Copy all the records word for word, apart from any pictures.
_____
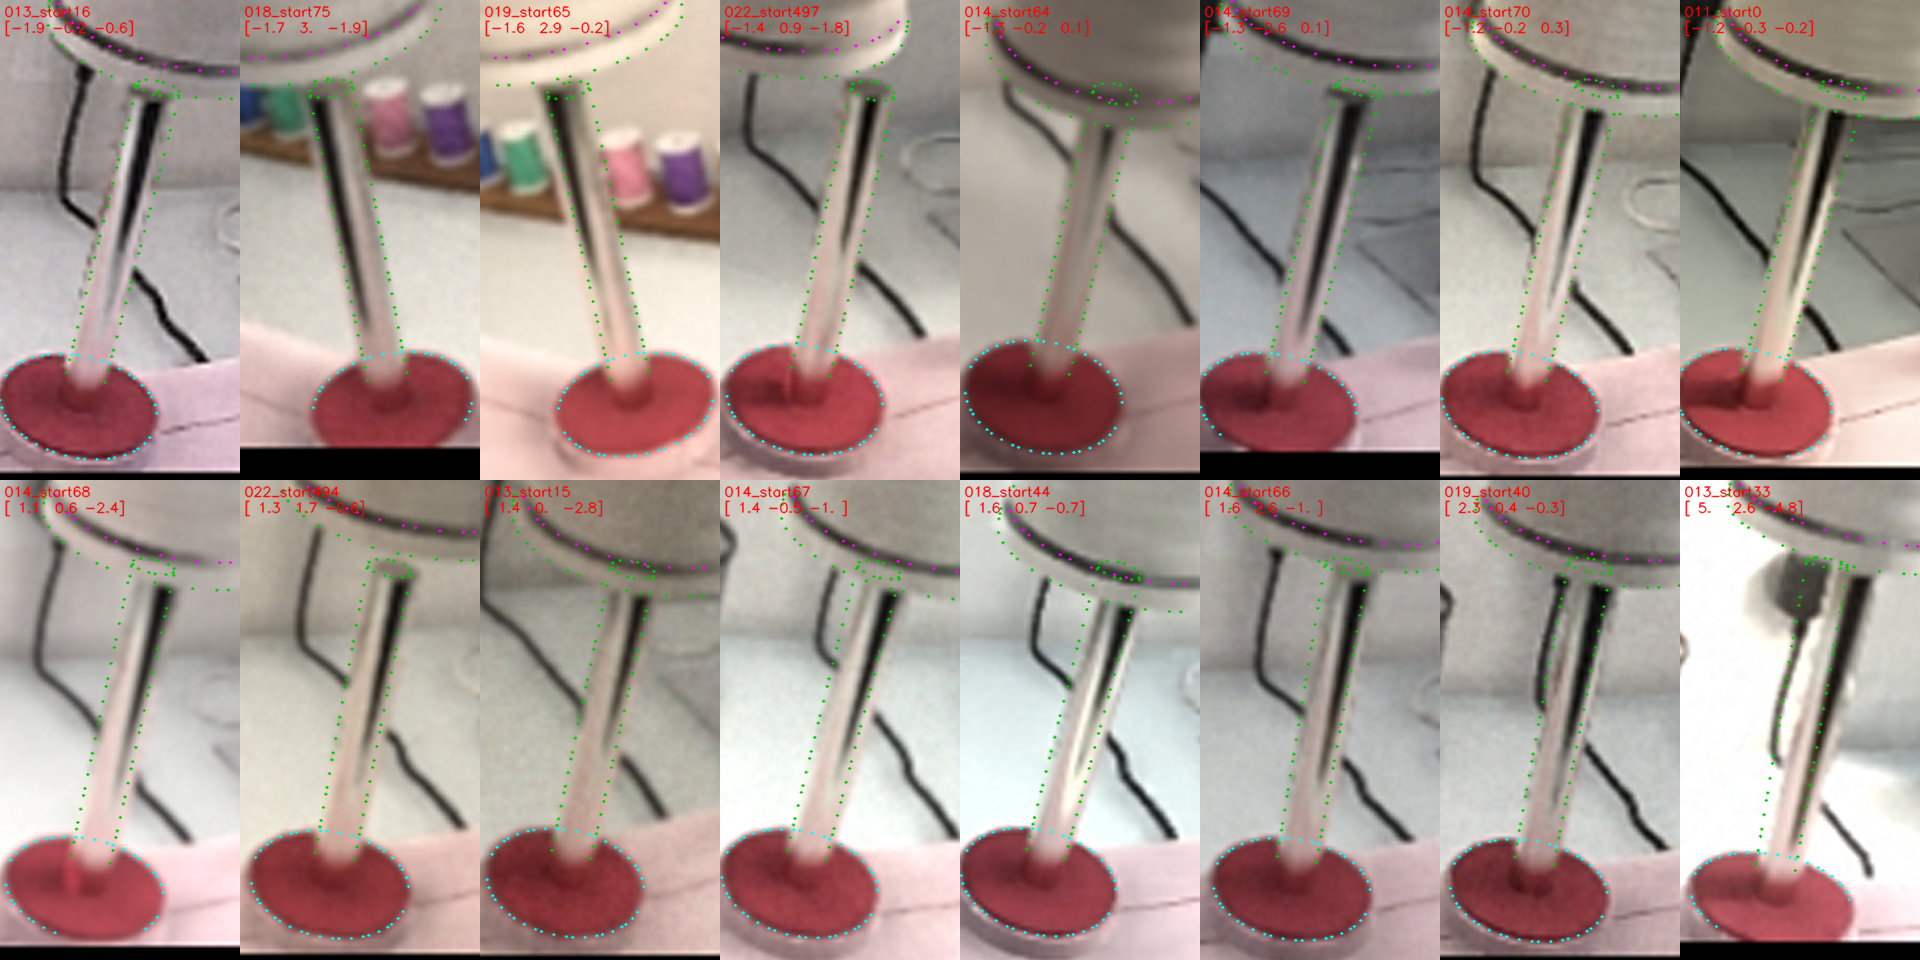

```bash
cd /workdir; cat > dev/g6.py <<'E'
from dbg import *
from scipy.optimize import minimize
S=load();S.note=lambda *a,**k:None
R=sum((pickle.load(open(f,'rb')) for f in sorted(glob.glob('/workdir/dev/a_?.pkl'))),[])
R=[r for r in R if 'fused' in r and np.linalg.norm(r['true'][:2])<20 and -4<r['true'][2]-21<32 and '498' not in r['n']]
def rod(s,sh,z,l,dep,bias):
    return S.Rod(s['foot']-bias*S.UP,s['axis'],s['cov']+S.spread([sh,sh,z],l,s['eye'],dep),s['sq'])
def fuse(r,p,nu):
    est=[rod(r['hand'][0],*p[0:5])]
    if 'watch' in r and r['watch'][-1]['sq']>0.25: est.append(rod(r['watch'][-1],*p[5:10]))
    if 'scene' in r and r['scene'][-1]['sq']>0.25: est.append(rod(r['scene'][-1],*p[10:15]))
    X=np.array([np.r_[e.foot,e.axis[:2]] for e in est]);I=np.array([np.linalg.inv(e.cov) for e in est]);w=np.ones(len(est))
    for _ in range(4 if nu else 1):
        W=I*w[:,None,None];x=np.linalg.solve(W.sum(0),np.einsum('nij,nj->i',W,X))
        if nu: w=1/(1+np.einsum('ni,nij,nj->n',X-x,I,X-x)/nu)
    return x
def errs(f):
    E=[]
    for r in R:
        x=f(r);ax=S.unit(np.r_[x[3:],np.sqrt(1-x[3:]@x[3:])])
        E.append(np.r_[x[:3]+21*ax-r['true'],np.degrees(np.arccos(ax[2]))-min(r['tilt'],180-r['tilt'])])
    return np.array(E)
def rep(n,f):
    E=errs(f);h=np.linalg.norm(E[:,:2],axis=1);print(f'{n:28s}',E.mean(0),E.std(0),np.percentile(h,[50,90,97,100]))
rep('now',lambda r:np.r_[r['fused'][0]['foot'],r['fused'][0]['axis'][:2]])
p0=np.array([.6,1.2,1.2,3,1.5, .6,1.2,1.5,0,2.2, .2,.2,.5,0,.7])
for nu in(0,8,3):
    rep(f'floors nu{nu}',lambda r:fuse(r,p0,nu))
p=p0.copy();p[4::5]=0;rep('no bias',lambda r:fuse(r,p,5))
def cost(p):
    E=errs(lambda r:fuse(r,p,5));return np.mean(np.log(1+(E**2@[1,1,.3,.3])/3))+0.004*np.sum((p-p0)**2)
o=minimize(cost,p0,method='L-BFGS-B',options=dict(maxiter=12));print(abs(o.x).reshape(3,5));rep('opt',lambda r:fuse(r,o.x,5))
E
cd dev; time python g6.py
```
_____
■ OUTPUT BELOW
```bash
cd /workdir; cat > dev/g6.py <<'E'
from dbg import *
from scipy.optimize import minimize
S=load();S.note=lambda *a,**k:None
R=sum((pickle.load(open(f,'rb')) for f in sorted(glob.glob('/workdir/dev/a_?.pkl'))),[])
R=[r for r in R if 'fused' in r and np.linalg.norm(r['true'][:2])<20 and -4<r['true'][2]-21<32 and '498' not in r['n']]
def rod(s,sh,z,l,dep,bias):
    return S.Rod(s['foot']-bias*S.UP,s['axis'],s['cov']+S.spread([sh,sh,z],l,s['eye'],dep),s['sq'])
def fuse(r,p,nu):
    est=[rod(r['hand'][0],*p[0:5])]
    if 'watch' in r and r['watch'][-1]['sq']>0.25: est.append(rod(r['watch'][-1],*p[5:10]))
    if 'scene' in r and r['scene'][-1]['sq']>0.25: est.append(rod(r['scene'][-1],*p[10:15]))
    X=np.array([np.r_[e.foot,e.axis[:2]] for e in est]);I=np.array([np.linalg.inv(e.cov) for e in est]);w=np.ones(len(est))
    for _ in range(4 if nu else 1):
        W=I*w[:,None,None];x=np.linalg.solve(W.sum(0),np.einsum('nij,nj->i',W,X))
        if nu: w=1/(1+np.einsum('ni,nij,nj->n',X-x,I,X-x)/nu)
    return x
def errs(f):
    E=[]
    for r in R:
        x=f(r);ax=S.unit(np.r_[x[3:],np.sqrt(1-x[3:]@x[3:])])
        E.append(np.r_[x[:3]+21*ax-r['true'],np.degrees(np.arccos(ax[2]))-min(r['tilt'],180-r['tilt'])])
    return np.array(E)
def rep(n,f):
    E=errs(f);h=np.linalg.norm(E[:,:2],axis=1);print(f'{n:28s}',E.mean(0),E.std(0),np.percentile(h,[50,90,97,100]))
rep('now',lambda r:np.r_[r['fused'][0]['foot'],r['fused'][0]['axis'][:2]])
p0=np.array([.6,1.2,1.2,3,1.5, .6,1.2,1.5,0,2.2, .2,.2,.5,0,.7])
for nu in(0,8,3):
    rep(f'floors nu{nu}',lambda r:fuse(r,p0,nu))
p=p0.copy();p[4::5]=0;rep('no bias',lambda r:fuse(r,p,5))
def cost(p):
    E=errs(lambda r:fuse(r,p,5));return np.mean(np.log(1+(E**2@[1,1,.3,.3])/3))+0.004*np.sum((p-p0)**2)
o=minimize(cost,p0,method='L-BFGS-B',options=dict(maxiter=12));print(abs(o.x).reshape(3,5));rep('opt',lambda r:fuse(r,o.x,5))
E
cd dev; time python g6.py
```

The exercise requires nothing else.